MulmoClaude v0.3.0 をリリースしました
いよいよ npx mulmoclaude のワンコマンド起動を含む v0.3.0 を公開しました。
リリースノートの詳細はこちらをご覧ください。
npx mulmoclaude — 3 行で MulmoClaude が立ち上がる
これまでの「git clone → yarn install → yarn dev」の 3 ステップが、次の 2 行で終わるようになりました:
npm install -g @anthropic-ai/claude-code && claude auth login
npx mulmoclaude
起動すると自動でブラウザが開き、サーバの準備ができた瞬間にチャット画面に入れます。ポート 3001 が他のプロセスに使われていた場合は、自動的に次の空きポートへフォールバックするので、他の開発ツールと同時に走らせてもぶつかりません。
明示的に --port 3099 を指定した場合は、そのポートが使われていればハードエラーで終わります(ユーザの選択を尊重)。--port 引数には NaN や範囲外の値・小数はバリデーションで弾かれます。
MulmoBridge Relay — 自宅 PC を外の世界につなぐ
自宅 PC で動く MulmoClaude を、Slack・LINE・Telegram などのプラットフォームから呼び出すための Relay サーバ を Cloudflare Workers 上に立てられるようになりました。

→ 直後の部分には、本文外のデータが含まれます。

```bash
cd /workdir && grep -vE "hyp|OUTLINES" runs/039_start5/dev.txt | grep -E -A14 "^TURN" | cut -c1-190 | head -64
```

- Webhook を受け取る公開 URL を Cloudflare が提供
- Durable Object にセッション状態を永続化
- 自宅 PC の MulmoClaude は WebSocket で Relay に接続し、メッセージをストリーム受信
セットアップは /setup-relay スキルに全部入っていて、対話形式で必要な値を聞きながら進められます。
ブリッジ経由でも 会話履歴を切り替えられる
Slack や Telegram 側で、次のコマンドが使えるようになりました:
/sessions— サーバ上の全セッション一覧を表示(200 件までページング対応)/switch <session-id>— 別のセッションに切り替え/history— 今のセッションの履歴を確認
これで「家で話しかけた続きを、外で Slack から続ける」「昨日 Telegram で頼んだ調査の続きを、今日 LINE で受け取る」といった使い方が自然にできます。
セッションの「出どころ」を表示
全てのセッションが次の 4 種類のいずれかにタグ付けされるようになりました:
- human — 自分がチャットから手動で始めたもの
- scheduler — スケジューラーが自動で走らせたもの
- skill — スキルから呼び出されたもの
- bridge — Slack / LINE 等のブリッジ経由で始まったもの
履歴ビューに origin アイコンが表示され、フィルタで絞り込めます。スケジューラーの結果とブリッジ経由の会話がごちゃ混ぜになりません。
便利機能まとめて
- 動的ファビコン — ブラウザタブのファビコンがエージェントの状態(待機 / 実行中 / 完了 / エラー)を色で表現
- ロゴがヘッダー左上に登場 — どこのタブか一目でわかる
- キャンバスのタイムスタンプ — ツール結果に実行時刻が表示(今日なら時分のみ、それ以前なら日付込み)
- arXiv 自動発見 — あなたの関心(wiki 内のトピック、memory.md 等)をもとに arXiv の新着論文を自動発見
- ニュース通知 + コンシェルジュプロンプト — 登録したソースから注目記事を自動的にピックアップ
対話的セットアップウィザード
自動化タスクの設定を、対話形式で作れるようになりました:
/setup-wizardスキル — 「毎朝 8 時にニュースを」「特定 GitHub リポジトリの新 issue を通知」といった自動化を、質問に答えるだけで構築- 内部では
manageScheduler/manageSkills/manageSourceの MCP ツールを呼び出して、対応する設定ファイルを生成
技術的な知識がなくても、自動化の恩恵を受けられる入口になります。
これで到達した地点
v0.3.0 で MulmoClaude は「自宅 PC で動かし続けて、どこからでもアクセスできる、自動で回り続ける AI アシスタント」の形を一通り揃えました。次の週は、使い勝手の粗取りと、ユーザの手元の環境(ブラウザ言語・タイムゾーン)への自動対応がテーマになっていきます。